Vendredi soir j’ai assisté à l’une des quelques représentations parisiennes d’Eonnagata, la création de Sylvie Guillem, Robert Lepage et Russell Maliphant.

Un spectacle atypique, étonnant, réjouissant d’audace: l’histoire jouée, mimée et dansée du Chevalier d’Eon.

Jubilatoire!

Sylvie Guillem respire, parle, bouge la danse. Je n’ai jamais une danseuse de ce niveau. Tout simplement incroyable d’énergie et de grâce. Ses battements de cils sont gracieux.
Ses pieds, ses mains, chacun de ses muscles n’est que danse. Le seul mot qui me vient à l’esprit c’est perfection.

Une danseuse + un chorégraphe + un metteur en scène de théâtre + l’histoire d’un drôle de caméléon mi-homme, mi-femme = une étude passionnante sur la confusion des genres et des sexes.
Et à travers cette étude sur la confusion des sexes, sur les êtres ‘caméléons’, les 3 brillants créateurs et interprètes montrent aussi une intéressante étude sur la confusion des arts.

Dans cette histoire du Chevalier confus-confondant, on danse, on joue, on chante, on mime, on combat… bref on mêle les arts et les savoir-faire.

Et contrairement à ce qui s’était passé avec la pièce de Maguy Marin, cette fois-ci le mélange des genres apparaît comme une évidence et une idée de génie.
Mieux, cela donne à espérer que d’autres artistes vont oser.

Oh! Et puis les costumes sont signés Alexander McQueen. L’immense. L’artiste. Le magicien. Somptueux!!
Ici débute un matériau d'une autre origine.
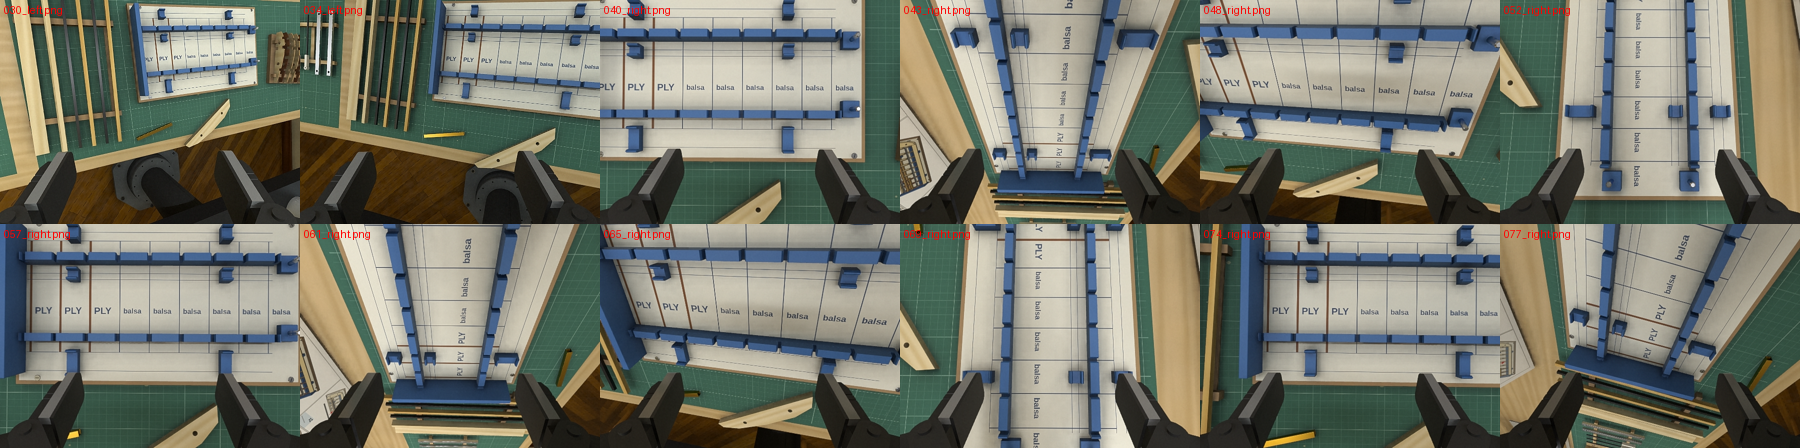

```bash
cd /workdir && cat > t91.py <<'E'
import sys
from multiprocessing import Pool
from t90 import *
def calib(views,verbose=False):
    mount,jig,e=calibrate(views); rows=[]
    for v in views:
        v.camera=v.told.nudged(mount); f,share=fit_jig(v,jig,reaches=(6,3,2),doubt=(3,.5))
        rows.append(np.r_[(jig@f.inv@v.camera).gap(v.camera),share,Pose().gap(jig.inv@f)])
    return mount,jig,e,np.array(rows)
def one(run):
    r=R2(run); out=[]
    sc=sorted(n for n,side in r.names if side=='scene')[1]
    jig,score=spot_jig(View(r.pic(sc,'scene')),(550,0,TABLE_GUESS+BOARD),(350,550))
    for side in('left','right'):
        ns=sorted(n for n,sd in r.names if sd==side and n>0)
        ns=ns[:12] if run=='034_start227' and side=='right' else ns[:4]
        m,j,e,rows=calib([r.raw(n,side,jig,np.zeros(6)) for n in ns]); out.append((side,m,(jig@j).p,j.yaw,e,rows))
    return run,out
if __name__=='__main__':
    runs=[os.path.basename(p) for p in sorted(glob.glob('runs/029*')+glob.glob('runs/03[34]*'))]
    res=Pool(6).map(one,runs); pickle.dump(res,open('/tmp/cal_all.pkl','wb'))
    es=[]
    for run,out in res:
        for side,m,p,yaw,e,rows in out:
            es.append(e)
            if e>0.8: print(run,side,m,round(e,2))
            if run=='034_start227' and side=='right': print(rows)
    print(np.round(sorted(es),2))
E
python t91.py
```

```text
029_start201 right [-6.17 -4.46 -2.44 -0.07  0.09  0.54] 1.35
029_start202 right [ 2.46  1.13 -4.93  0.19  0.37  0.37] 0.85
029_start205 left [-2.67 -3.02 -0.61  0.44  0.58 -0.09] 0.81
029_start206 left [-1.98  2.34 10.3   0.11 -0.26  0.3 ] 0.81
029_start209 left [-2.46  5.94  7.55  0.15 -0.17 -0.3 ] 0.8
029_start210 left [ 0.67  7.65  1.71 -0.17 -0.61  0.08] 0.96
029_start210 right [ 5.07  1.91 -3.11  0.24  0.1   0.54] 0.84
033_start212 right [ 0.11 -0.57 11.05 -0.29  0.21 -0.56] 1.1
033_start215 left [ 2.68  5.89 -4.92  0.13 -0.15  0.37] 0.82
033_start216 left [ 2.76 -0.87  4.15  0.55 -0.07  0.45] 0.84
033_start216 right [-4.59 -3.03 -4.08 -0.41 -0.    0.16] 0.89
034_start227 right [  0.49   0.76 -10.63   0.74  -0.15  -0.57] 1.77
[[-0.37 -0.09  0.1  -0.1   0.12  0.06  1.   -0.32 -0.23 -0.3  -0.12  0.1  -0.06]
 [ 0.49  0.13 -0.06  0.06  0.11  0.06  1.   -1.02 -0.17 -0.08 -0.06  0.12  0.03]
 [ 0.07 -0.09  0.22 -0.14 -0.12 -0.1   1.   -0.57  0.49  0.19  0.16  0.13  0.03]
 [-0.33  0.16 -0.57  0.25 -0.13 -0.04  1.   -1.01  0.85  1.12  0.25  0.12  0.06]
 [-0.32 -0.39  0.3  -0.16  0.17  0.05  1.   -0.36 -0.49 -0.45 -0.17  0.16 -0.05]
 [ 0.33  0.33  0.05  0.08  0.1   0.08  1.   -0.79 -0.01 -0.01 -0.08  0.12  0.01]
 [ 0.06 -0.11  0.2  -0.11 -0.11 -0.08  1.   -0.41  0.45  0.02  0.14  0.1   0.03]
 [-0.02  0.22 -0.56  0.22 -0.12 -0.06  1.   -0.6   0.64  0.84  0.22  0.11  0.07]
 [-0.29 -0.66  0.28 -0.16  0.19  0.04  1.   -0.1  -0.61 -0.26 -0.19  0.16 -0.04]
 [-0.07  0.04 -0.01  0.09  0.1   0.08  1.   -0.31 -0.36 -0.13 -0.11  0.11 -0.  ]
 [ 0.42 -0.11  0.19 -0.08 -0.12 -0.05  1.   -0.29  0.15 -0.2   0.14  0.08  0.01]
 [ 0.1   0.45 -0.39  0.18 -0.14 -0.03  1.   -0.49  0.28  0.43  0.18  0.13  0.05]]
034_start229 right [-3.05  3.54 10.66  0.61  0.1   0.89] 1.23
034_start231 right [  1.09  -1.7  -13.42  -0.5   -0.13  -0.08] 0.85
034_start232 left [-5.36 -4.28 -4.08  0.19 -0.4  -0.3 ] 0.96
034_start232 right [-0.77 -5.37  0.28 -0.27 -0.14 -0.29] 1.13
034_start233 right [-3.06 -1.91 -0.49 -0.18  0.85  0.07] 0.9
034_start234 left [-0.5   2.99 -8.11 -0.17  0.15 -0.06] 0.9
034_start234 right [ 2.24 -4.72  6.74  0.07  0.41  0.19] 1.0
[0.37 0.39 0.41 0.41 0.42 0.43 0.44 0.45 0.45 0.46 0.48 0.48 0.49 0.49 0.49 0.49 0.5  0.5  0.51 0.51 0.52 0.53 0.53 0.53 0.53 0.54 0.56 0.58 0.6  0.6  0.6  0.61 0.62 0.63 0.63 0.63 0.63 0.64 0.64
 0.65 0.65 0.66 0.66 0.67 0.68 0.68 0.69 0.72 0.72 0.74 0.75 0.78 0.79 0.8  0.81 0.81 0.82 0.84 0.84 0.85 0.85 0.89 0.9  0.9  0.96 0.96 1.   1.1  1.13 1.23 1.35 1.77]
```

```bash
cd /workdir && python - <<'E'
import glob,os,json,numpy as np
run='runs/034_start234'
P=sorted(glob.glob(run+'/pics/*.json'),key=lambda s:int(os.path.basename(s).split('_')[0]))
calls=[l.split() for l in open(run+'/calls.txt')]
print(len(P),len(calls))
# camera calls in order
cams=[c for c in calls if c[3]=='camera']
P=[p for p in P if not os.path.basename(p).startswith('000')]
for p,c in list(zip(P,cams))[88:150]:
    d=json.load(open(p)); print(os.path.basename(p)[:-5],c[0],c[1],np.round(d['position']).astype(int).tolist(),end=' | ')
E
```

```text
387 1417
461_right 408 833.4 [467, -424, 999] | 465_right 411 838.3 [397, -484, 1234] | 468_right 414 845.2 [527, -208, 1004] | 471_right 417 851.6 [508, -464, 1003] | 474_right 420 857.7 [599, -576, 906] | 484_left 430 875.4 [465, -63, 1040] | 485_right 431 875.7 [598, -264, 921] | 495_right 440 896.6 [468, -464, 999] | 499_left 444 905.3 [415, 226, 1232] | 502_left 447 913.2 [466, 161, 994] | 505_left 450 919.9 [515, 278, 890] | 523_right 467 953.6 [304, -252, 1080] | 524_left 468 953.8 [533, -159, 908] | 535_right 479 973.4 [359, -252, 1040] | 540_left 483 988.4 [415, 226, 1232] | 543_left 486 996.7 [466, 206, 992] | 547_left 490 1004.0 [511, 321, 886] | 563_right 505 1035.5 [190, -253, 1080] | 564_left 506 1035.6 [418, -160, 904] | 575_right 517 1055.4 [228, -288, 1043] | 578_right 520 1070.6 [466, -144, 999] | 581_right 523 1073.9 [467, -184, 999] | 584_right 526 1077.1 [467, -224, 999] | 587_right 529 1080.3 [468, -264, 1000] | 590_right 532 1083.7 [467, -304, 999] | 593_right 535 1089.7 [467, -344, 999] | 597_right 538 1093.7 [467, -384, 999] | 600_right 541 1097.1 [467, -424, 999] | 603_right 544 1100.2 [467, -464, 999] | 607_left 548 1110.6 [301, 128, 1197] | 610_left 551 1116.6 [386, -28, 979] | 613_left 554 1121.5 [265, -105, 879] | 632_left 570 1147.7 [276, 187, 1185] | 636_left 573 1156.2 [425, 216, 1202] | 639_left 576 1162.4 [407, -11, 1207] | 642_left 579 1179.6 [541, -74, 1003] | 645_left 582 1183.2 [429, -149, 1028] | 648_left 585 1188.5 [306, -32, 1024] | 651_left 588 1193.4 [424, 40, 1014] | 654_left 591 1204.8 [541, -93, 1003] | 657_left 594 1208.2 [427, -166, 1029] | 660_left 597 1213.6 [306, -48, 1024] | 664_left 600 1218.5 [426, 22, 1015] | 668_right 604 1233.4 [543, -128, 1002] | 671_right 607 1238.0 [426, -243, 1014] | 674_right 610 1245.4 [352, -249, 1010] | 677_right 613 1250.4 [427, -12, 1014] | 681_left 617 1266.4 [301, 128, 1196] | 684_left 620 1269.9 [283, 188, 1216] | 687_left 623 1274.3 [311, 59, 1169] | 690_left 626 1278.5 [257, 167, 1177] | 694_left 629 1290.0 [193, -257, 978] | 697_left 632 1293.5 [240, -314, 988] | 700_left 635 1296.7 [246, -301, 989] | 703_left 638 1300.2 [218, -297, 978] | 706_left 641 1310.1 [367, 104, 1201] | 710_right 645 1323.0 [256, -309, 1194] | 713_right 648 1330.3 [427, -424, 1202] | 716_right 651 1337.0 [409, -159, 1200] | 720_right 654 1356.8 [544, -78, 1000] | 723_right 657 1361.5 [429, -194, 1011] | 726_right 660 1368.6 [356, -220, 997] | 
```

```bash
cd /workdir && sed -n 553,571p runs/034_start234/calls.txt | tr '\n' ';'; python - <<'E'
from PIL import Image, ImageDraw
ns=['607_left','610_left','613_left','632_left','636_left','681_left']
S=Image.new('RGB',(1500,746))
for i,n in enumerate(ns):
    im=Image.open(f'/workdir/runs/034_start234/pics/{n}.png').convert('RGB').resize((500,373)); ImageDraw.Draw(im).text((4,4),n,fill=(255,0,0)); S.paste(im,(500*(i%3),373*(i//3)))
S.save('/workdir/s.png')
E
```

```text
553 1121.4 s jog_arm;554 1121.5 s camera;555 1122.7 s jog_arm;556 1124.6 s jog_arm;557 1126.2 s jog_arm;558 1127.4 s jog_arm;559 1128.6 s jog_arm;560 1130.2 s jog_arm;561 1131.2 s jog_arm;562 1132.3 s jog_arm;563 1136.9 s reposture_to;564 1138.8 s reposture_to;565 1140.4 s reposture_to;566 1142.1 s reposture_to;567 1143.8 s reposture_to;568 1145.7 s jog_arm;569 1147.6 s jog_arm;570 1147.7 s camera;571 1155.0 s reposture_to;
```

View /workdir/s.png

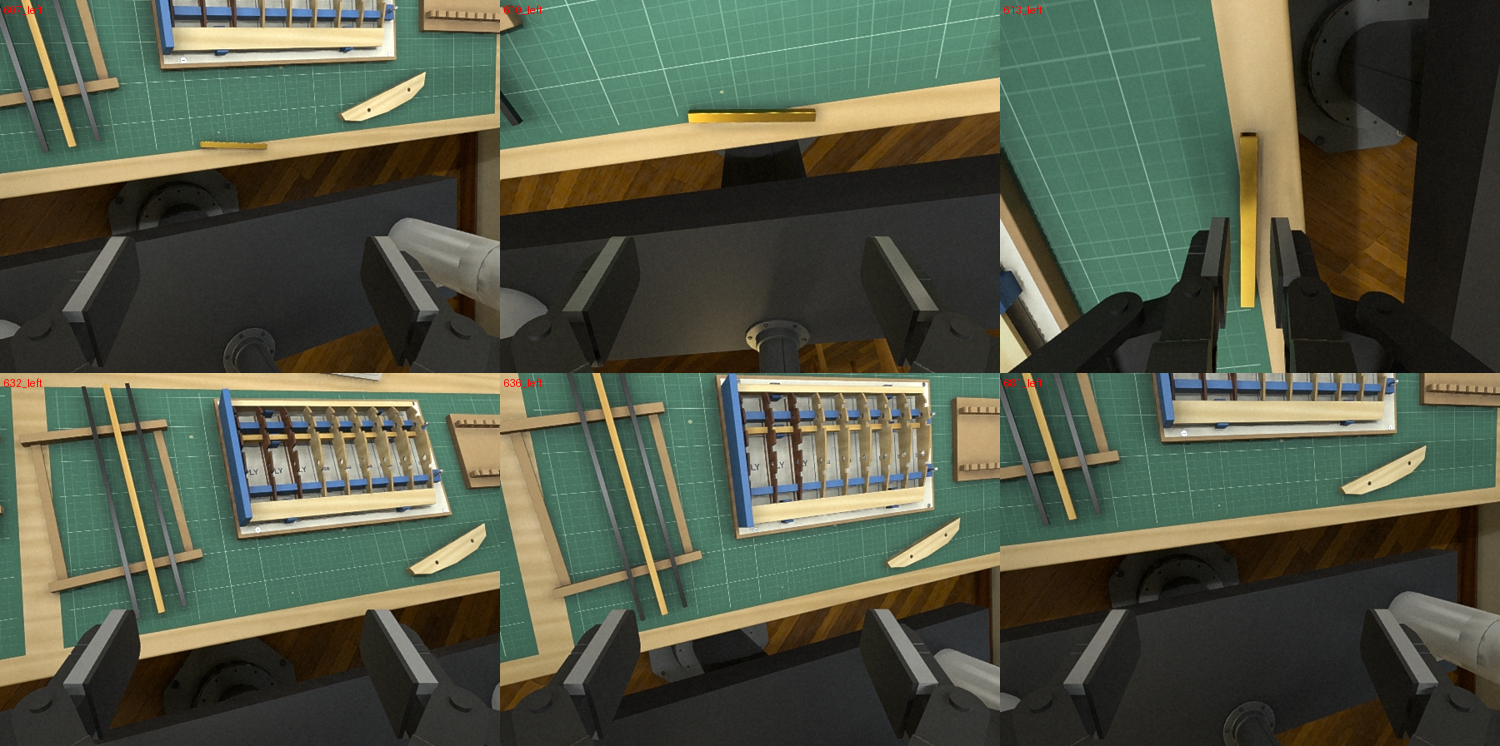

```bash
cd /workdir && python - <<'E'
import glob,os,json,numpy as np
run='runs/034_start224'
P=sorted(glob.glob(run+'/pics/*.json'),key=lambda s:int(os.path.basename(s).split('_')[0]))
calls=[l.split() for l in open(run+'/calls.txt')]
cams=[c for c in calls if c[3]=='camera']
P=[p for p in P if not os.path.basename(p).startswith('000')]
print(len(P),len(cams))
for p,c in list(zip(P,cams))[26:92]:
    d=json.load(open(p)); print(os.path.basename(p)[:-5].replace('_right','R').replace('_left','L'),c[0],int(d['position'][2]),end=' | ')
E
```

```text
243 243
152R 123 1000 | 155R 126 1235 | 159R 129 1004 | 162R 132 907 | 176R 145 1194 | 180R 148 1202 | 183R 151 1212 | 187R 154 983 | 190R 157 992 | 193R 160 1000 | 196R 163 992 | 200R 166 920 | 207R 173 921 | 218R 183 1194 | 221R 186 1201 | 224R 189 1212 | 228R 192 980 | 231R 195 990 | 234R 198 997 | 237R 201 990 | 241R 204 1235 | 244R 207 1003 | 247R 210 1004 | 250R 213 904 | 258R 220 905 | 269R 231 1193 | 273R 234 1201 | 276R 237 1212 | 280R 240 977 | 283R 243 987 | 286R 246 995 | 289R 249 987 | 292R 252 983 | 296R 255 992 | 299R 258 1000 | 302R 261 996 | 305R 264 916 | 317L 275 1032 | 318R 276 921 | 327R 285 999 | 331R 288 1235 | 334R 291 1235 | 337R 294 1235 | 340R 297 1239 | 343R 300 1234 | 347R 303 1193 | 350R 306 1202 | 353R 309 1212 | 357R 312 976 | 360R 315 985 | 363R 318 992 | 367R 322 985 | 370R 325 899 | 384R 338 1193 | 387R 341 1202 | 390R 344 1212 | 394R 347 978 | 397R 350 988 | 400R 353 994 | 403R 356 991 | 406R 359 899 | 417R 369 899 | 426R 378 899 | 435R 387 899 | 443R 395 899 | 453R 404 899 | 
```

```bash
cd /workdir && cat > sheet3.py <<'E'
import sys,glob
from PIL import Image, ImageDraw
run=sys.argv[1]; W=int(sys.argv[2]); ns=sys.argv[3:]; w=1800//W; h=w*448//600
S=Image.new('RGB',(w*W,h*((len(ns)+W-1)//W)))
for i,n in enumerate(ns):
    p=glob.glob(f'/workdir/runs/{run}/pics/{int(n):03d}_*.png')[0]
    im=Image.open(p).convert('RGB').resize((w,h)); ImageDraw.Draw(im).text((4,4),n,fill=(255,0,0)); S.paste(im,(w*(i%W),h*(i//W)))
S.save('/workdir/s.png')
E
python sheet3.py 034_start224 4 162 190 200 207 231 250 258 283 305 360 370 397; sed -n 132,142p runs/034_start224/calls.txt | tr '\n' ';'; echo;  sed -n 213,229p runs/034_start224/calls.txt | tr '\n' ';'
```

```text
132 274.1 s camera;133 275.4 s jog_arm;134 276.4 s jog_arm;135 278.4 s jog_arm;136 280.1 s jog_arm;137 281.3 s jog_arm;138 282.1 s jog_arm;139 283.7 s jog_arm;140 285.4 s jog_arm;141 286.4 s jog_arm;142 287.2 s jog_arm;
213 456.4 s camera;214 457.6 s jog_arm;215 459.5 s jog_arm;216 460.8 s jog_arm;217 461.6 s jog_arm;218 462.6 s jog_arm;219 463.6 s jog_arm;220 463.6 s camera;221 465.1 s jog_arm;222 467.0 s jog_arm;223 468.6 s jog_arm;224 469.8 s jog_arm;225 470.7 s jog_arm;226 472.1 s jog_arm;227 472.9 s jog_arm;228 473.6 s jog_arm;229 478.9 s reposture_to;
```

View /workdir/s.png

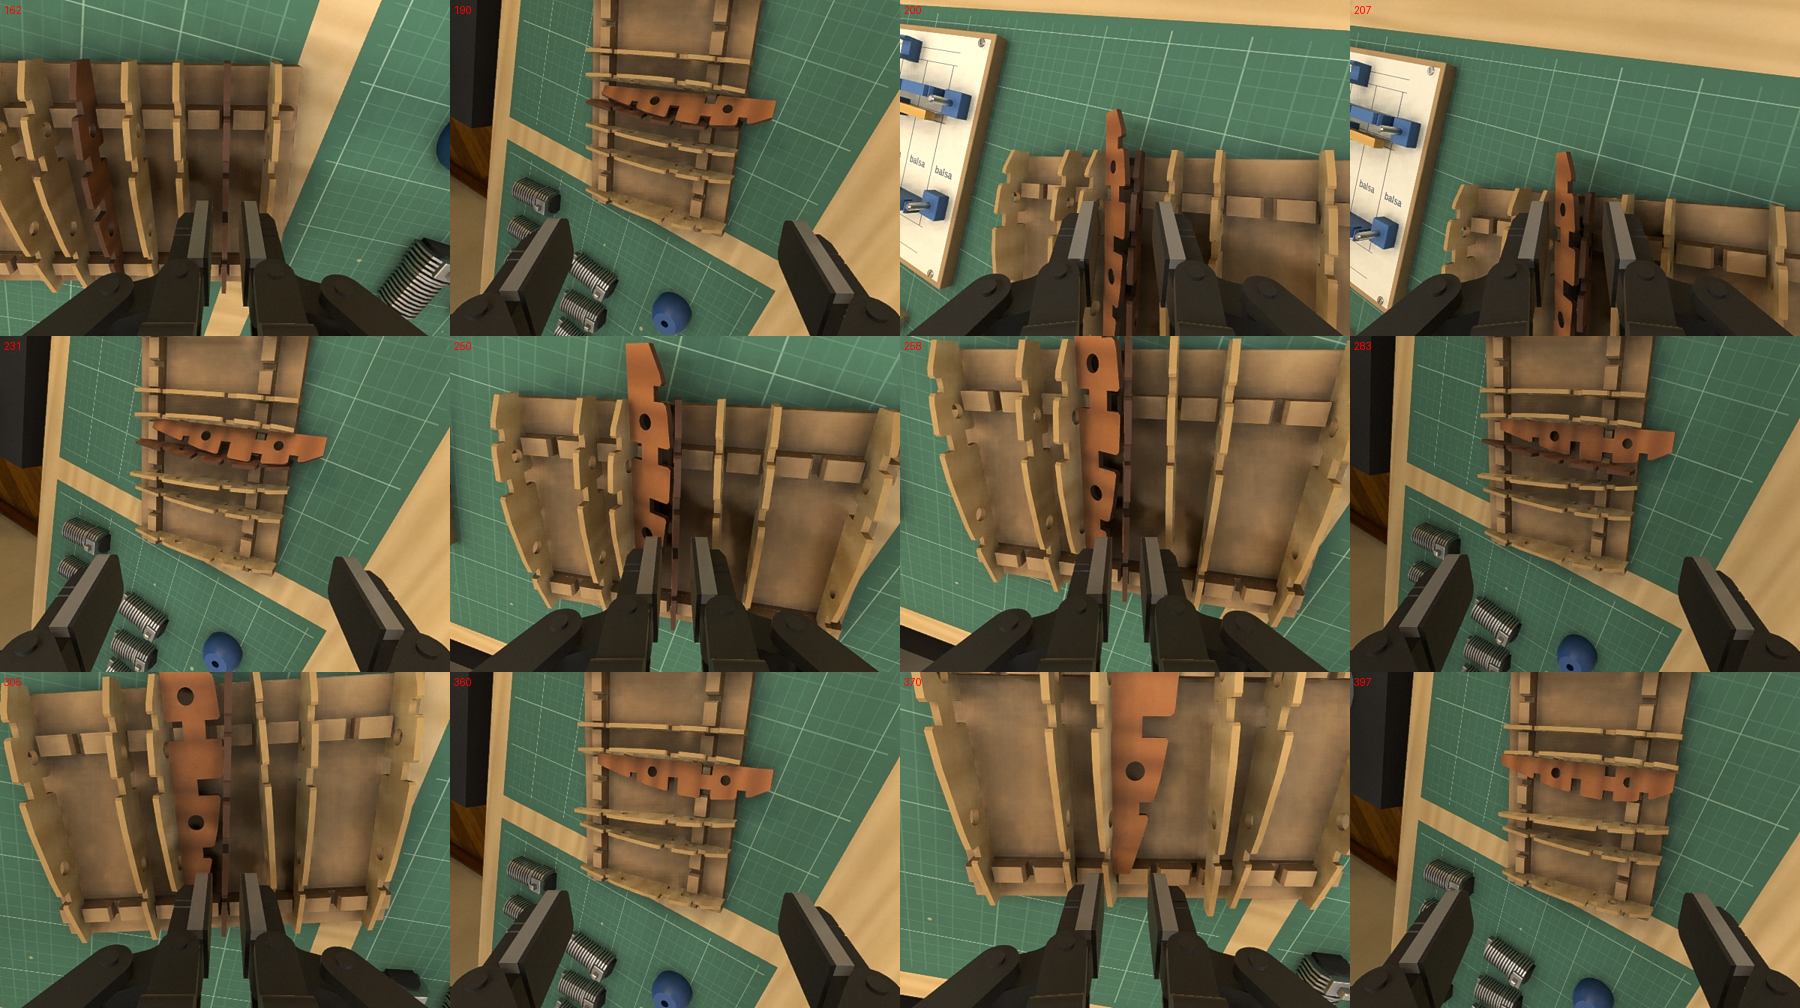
Certains critiques se sont plaint d’approximation, de la diction à parfaire de Sylvie Guillem, de la danse de Robert Lepage, etc.
Mouais, si vous avez envie de faire les aigris qui râlent on doit pouvoir dire que Guillem n’est pas une actrice et Lepage pas un danseur.
Cela m’a beaucoup moins sauté aux yeux que Binoche s’essayant à la danse… voire pas du tout 🙂

J’ai trouvé une vidéo de bande annonce bien faite et qui restitue bien l’esprit du spectacle.

Et ça c’est mon nouveau trench d’amour (de pré-crise de vide dressing) dont les boutons tombent un peu trop vite à mon goût.
Mais qui est top, hein, quand même. Vous avez vu la doublure? Je suis folle de ces pois blancs sur fond marine!!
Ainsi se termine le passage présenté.